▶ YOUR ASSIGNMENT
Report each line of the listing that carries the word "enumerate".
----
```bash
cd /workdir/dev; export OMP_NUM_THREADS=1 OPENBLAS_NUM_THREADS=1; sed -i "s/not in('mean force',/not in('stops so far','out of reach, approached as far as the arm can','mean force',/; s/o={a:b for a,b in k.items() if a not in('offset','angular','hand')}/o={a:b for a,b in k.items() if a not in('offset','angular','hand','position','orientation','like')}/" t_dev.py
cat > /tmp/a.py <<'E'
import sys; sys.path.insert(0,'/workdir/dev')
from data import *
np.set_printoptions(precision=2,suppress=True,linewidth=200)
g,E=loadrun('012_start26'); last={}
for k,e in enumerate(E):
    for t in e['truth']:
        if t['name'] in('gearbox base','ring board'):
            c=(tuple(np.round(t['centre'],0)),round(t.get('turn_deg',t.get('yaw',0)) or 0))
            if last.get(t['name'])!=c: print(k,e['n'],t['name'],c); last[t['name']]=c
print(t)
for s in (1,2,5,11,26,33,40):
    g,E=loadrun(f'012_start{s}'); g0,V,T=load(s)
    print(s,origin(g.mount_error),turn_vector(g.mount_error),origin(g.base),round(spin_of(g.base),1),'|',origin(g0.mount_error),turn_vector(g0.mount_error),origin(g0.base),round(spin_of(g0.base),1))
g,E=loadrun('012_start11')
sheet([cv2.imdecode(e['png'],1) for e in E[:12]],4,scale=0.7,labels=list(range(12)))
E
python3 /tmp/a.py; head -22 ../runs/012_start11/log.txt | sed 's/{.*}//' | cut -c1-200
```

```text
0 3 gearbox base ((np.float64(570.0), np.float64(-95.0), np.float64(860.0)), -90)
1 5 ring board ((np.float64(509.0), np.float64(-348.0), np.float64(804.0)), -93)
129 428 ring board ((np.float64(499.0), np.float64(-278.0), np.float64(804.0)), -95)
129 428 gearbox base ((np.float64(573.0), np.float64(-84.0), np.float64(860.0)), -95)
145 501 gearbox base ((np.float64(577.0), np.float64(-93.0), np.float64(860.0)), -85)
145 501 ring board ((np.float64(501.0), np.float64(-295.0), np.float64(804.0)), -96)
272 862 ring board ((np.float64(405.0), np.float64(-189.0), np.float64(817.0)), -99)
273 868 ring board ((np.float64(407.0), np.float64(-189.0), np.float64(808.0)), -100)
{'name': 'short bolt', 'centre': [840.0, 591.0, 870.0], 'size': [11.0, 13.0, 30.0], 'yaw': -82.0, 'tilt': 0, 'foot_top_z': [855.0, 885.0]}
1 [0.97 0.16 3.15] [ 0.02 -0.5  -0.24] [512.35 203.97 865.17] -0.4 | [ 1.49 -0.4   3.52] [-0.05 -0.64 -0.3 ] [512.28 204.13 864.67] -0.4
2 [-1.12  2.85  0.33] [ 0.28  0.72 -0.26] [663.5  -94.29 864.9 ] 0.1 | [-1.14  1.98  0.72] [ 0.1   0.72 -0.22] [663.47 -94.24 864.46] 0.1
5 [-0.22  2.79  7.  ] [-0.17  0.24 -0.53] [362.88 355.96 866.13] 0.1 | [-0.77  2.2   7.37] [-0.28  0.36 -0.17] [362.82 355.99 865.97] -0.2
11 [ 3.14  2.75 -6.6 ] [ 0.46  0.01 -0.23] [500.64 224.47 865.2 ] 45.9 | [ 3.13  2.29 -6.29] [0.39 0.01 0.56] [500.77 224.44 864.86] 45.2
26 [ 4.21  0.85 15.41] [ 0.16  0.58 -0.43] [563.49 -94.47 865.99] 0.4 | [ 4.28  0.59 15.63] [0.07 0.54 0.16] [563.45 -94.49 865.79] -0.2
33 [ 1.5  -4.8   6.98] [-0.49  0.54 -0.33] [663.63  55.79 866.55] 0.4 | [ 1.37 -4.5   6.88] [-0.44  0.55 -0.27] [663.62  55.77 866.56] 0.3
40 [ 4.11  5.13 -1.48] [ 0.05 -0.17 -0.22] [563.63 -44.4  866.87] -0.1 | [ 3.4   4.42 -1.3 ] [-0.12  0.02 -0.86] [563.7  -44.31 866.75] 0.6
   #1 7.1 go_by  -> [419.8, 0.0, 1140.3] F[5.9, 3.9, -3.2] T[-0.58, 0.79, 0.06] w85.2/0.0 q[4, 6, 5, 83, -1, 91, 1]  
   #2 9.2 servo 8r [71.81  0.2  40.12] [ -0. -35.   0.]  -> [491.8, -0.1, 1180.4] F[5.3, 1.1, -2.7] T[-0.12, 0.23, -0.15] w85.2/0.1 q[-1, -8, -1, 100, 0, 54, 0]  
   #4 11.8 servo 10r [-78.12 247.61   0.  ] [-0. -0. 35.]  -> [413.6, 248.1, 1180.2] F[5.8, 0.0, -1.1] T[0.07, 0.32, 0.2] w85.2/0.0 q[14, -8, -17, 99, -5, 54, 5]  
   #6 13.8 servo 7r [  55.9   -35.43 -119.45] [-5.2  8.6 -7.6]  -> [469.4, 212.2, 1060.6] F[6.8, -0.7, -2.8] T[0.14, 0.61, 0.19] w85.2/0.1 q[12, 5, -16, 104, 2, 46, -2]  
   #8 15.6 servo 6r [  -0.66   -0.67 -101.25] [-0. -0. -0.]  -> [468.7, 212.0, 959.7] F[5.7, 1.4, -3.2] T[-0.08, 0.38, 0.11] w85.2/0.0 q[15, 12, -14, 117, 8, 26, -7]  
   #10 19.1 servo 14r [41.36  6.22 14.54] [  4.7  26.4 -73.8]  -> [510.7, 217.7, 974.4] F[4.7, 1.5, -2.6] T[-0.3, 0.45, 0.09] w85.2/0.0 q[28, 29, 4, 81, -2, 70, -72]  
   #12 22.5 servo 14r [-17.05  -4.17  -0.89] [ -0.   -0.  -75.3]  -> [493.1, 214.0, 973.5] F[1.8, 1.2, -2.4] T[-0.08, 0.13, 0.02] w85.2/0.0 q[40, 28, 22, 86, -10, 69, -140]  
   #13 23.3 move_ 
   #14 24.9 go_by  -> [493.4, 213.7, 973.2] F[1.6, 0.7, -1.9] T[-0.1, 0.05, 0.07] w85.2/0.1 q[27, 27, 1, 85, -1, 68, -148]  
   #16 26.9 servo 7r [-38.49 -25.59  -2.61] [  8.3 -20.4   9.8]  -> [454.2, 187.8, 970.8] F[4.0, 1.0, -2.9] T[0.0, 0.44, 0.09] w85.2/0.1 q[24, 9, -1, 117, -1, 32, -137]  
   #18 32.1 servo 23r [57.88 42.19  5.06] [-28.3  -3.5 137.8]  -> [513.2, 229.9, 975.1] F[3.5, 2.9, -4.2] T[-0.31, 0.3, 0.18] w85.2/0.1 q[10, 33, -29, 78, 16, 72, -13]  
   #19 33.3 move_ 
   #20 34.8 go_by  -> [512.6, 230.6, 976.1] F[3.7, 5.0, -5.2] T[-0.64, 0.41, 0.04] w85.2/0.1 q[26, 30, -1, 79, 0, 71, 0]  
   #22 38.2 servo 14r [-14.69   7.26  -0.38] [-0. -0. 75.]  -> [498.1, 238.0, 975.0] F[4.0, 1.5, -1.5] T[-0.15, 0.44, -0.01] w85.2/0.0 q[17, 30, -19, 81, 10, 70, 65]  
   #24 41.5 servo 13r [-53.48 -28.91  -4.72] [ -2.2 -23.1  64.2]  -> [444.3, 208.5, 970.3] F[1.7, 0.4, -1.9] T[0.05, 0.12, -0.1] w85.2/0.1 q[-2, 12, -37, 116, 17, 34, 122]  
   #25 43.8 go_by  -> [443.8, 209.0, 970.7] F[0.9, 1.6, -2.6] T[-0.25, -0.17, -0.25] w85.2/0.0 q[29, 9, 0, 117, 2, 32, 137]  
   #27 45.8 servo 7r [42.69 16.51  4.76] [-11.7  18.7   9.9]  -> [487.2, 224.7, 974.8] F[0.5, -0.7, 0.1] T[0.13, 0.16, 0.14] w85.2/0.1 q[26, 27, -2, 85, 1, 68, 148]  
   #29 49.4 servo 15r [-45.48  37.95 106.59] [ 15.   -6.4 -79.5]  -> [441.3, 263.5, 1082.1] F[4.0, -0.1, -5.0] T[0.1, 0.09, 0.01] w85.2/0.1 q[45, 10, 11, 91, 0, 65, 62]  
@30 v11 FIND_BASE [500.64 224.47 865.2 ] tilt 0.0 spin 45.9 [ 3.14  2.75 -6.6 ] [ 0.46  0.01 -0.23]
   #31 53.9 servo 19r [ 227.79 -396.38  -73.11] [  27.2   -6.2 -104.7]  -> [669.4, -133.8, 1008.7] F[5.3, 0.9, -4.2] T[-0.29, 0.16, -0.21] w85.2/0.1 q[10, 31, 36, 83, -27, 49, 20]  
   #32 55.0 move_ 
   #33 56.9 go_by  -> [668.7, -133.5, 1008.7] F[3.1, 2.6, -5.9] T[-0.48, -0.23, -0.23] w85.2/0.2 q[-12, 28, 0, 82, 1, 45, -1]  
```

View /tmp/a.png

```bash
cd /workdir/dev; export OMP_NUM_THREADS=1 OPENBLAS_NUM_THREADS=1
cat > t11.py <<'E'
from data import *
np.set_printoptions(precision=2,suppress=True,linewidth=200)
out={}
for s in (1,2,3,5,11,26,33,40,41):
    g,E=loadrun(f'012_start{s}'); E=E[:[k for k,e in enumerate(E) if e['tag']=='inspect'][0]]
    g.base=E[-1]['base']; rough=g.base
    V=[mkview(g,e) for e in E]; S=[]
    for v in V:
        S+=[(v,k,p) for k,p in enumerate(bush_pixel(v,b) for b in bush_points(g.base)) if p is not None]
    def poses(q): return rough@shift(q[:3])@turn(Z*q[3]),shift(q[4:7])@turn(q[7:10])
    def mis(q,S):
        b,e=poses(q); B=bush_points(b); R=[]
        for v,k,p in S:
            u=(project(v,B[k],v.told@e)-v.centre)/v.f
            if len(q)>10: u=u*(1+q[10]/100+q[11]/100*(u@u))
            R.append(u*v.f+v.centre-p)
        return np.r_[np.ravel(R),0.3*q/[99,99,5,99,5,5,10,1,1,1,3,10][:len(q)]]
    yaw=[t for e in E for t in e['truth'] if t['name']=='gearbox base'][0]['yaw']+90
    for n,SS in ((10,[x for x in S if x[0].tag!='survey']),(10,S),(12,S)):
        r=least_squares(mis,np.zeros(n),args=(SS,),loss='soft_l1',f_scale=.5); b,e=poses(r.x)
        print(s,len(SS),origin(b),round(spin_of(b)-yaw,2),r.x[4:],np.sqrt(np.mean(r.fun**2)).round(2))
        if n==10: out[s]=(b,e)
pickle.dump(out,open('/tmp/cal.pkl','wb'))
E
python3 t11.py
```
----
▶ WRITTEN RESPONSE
for k,e in enumerate(E):
    g,E=loadrun(f'012_start{s}'); E=E[:[k for k,e in enumerate(E) if e['tag']=='inspect'][0]]
        S+=[(v,k,p) for k,p in enumerate(bush_pixel(v,b) for b in bush_points(g.base)) if p is not None]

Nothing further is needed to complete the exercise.